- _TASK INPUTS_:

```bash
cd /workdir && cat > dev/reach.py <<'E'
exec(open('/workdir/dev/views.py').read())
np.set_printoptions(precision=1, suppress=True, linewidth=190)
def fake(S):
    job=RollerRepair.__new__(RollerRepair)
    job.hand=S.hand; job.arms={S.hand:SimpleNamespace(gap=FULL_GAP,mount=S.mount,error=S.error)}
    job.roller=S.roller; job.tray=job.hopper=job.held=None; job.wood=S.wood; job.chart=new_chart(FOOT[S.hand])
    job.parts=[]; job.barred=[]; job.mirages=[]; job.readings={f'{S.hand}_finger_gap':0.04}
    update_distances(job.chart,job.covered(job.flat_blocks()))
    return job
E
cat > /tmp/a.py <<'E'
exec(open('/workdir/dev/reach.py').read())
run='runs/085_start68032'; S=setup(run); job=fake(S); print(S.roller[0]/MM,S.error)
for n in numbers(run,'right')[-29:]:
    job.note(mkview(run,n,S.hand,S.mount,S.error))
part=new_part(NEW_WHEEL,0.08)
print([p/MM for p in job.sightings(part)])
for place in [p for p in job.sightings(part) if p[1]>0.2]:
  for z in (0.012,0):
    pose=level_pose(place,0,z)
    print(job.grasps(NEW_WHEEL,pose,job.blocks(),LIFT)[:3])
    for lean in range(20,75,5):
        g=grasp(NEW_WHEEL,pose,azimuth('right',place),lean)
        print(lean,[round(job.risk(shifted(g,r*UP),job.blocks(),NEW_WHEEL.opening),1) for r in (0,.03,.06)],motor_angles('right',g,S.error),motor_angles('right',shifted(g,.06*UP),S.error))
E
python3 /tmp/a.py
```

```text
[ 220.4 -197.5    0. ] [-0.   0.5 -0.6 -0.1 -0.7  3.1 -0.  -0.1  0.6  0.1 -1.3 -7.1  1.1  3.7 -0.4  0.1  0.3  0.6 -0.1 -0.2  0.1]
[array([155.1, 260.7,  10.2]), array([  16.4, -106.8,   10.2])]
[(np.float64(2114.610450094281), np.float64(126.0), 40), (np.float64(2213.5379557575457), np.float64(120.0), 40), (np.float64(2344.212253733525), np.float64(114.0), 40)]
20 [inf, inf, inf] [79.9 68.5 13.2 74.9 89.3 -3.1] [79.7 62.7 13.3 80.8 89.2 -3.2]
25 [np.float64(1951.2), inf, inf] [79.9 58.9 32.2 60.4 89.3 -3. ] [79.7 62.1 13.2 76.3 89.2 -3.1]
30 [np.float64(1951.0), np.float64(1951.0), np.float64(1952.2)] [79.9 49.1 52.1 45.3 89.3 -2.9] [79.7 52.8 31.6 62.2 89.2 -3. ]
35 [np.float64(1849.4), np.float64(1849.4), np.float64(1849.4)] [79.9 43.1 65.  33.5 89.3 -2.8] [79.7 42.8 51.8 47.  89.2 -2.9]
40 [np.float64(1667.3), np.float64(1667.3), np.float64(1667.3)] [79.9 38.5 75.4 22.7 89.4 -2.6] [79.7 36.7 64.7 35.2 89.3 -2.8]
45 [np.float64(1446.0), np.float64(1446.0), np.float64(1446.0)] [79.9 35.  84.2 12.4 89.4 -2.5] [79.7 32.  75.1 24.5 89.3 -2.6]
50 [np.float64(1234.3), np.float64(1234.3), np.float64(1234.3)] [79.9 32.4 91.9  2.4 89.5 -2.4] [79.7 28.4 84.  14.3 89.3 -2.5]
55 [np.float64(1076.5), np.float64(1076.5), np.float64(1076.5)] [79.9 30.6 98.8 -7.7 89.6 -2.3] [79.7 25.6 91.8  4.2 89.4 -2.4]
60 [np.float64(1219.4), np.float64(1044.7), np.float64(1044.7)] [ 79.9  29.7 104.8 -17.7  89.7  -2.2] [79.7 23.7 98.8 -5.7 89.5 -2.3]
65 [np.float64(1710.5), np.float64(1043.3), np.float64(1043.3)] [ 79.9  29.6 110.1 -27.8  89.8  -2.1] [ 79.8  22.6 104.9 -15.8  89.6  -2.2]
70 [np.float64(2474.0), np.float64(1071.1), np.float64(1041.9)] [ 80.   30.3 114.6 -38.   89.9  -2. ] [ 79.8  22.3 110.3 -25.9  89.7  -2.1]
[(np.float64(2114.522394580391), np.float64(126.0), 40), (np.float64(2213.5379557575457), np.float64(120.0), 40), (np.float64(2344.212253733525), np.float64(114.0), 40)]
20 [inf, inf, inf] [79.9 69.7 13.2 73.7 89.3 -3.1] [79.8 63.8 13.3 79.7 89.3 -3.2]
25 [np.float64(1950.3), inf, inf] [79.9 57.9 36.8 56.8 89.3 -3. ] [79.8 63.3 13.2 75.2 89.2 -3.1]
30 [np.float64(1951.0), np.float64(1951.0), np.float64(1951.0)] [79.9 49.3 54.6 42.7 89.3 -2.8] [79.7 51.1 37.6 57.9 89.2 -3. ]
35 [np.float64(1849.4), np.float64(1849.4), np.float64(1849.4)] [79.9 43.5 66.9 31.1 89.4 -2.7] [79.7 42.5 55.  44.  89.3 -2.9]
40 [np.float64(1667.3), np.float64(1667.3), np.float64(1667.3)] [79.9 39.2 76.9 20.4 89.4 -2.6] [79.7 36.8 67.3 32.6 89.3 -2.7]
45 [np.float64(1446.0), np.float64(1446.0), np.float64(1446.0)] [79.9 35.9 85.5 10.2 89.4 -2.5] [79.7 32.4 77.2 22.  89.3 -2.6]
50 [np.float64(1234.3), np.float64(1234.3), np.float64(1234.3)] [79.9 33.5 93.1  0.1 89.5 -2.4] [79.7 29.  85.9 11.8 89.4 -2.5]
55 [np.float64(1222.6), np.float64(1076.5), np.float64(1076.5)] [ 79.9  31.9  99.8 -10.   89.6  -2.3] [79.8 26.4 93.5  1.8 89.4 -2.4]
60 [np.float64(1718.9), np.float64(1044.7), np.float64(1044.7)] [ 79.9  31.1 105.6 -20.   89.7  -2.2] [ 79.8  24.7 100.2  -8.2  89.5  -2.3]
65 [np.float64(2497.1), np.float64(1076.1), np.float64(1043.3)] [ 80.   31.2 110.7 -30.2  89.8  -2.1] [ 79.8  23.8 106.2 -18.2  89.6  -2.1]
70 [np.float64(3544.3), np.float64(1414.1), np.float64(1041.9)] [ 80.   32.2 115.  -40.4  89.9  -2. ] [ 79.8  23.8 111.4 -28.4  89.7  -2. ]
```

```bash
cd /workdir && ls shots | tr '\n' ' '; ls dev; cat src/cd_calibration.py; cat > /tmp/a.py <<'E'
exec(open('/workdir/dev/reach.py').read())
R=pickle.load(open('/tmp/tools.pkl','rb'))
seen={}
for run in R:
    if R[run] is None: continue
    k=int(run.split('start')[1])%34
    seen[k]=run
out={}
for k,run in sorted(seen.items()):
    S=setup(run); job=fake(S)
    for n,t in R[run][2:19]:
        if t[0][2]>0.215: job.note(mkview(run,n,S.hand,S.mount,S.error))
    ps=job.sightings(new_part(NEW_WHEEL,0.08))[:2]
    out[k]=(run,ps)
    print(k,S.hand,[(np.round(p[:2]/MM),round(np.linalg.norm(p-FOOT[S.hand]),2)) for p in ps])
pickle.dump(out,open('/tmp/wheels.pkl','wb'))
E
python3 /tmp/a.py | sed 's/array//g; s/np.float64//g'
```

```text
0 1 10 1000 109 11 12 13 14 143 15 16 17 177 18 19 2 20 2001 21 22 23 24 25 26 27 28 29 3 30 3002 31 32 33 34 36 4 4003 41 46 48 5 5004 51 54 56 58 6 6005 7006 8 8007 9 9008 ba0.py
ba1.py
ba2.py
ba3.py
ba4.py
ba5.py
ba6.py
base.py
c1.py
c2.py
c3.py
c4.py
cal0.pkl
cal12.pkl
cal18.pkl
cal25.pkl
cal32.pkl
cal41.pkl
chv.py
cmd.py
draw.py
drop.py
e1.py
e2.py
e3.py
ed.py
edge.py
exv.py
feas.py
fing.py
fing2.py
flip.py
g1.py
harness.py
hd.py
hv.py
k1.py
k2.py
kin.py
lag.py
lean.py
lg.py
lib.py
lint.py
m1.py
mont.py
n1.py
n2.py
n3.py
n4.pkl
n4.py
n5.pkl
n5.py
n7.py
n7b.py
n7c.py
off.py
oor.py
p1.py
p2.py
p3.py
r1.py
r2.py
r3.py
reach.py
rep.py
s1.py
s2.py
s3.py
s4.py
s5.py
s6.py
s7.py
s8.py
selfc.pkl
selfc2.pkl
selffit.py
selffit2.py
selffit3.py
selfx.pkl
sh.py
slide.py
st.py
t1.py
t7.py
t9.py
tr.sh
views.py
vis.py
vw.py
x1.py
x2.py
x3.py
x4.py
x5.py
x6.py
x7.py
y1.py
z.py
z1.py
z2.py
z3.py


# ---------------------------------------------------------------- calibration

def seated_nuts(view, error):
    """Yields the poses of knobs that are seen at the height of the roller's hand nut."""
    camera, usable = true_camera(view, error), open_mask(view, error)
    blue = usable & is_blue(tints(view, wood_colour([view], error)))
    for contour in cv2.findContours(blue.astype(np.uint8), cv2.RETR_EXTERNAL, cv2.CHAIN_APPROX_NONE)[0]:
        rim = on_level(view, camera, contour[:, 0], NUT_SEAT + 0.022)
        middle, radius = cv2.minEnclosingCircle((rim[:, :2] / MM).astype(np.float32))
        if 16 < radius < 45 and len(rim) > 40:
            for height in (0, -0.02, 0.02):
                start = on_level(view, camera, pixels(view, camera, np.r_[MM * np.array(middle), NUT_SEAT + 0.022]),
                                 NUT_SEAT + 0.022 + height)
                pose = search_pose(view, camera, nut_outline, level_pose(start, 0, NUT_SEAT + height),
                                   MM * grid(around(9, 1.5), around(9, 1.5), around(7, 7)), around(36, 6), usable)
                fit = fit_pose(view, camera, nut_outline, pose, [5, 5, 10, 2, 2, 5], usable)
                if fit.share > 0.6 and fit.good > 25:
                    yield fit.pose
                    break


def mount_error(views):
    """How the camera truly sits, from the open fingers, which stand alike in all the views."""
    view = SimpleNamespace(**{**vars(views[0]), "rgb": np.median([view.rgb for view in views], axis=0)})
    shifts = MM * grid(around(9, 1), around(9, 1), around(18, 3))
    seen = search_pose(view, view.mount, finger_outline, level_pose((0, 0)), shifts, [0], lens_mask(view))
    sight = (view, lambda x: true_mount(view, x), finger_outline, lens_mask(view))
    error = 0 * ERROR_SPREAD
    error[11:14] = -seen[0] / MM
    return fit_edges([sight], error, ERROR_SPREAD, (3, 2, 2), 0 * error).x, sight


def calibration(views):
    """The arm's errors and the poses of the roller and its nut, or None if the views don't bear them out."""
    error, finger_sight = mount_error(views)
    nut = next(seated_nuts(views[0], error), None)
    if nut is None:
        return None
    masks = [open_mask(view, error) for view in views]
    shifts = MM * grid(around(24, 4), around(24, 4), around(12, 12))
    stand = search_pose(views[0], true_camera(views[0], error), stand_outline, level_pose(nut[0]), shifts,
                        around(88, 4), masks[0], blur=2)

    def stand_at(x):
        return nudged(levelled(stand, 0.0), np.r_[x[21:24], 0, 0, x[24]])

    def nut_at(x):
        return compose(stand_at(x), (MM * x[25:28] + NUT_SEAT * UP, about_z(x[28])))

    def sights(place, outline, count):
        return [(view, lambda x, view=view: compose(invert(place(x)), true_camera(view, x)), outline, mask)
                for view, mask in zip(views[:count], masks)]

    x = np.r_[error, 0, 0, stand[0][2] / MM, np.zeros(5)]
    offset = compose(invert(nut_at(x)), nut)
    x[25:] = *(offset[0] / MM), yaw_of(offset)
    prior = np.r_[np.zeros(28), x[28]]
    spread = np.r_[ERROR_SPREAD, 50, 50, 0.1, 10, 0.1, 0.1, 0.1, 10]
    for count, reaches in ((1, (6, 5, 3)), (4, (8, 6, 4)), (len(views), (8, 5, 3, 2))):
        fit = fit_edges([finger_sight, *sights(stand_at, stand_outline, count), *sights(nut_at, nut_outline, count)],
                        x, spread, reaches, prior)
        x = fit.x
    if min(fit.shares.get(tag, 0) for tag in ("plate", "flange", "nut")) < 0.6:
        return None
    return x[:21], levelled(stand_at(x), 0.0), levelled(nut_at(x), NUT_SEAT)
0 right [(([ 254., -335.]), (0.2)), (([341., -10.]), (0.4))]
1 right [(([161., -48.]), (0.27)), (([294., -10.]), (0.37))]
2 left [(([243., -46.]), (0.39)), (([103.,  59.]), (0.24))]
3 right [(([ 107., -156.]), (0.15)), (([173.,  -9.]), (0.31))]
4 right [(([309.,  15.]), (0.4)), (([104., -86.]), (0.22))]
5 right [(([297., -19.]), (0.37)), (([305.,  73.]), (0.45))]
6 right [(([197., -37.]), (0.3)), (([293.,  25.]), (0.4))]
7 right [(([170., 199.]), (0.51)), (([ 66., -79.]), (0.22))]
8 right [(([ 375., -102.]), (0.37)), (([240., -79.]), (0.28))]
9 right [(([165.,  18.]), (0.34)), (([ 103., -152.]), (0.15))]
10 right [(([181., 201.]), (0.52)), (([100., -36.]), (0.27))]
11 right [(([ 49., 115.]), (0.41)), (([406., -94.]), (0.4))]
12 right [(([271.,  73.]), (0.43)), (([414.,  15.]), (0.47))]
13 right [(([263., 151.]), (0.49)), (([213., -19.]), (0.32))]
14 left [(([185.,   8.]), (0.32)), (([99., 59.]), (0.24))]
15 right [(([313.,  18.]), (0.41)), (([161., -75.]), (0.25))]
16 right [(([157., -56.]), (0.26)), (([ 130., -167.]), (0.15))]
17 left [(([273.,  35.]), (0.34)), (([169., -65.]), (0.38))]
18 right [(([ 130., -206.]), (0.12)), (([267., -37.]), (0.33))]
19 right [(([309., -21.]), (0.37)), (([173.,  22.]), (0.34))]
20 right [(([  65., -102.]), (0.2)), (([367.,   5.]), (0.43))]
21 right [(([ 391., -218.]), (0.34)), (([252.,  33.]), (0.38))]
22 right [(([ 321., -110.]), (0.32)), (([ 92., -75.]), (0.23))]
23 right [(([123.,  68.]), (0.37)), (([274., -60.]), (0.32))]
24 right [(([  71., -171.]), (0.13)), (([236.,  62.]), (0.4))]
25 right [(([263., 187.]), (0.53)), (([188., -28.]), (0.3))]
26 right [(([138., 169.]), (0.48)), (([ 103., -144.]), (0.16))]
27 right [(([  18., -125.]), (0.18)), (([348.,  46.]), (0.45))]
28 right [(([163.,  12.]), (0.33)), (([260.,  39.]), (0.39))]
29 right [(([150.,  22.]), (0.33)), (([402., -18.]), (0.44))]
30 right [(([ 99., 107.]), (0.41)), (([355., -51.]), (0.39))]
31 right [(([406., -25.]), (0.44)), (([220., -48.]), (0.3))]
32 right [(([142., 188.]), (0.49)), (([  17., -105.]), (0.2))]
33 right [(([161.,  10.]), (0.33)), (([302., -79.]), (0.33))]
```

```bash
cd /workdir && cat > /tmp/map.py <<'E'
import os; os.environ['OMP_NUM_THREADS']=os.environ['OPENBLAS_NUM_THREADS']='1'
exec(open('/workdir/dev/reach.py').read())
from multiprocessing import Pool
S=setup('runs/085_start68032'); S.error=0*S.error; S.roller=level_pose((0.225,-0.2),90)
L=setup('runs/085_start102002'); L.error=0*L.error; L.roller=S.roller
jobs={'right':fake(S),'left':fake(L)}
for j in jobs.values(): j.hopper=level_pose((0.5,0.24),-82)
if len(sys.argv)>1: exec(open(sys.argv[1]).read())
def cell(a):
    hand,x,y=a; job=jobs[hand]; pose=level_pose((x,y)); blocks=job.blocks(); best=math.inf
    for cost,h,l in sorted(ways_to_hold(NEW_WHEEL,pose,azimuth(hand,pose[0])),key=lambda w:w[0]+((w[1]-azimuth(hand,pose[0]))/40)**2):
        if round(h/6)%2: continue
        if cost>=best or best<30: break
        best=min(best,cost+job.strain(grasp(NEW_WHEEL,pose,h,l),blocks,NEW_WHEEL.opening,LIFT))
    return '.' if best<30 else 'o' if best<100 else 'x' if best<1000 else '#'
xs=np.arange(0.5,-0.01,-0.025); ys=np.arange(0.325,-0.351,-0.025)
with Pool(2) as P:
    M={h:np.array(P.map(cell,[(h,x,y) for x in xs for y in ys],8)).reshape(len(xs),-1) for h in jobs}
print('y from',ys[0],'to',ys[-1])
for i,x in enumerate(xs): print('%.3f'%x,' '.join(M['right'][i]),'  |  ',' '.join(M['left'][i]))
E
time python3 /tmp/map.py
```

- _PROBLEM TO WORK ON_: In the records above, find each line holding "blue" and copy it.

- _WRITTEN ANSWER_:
    blue = usable & is_blue(tints(view, wood_colour([view], error)))
    for contour in cv2.findContours(blue.astype(np.uint8), cv2.RETR_EXTERNAL, cv2.CHAIN_APPROX_NONE)[0]:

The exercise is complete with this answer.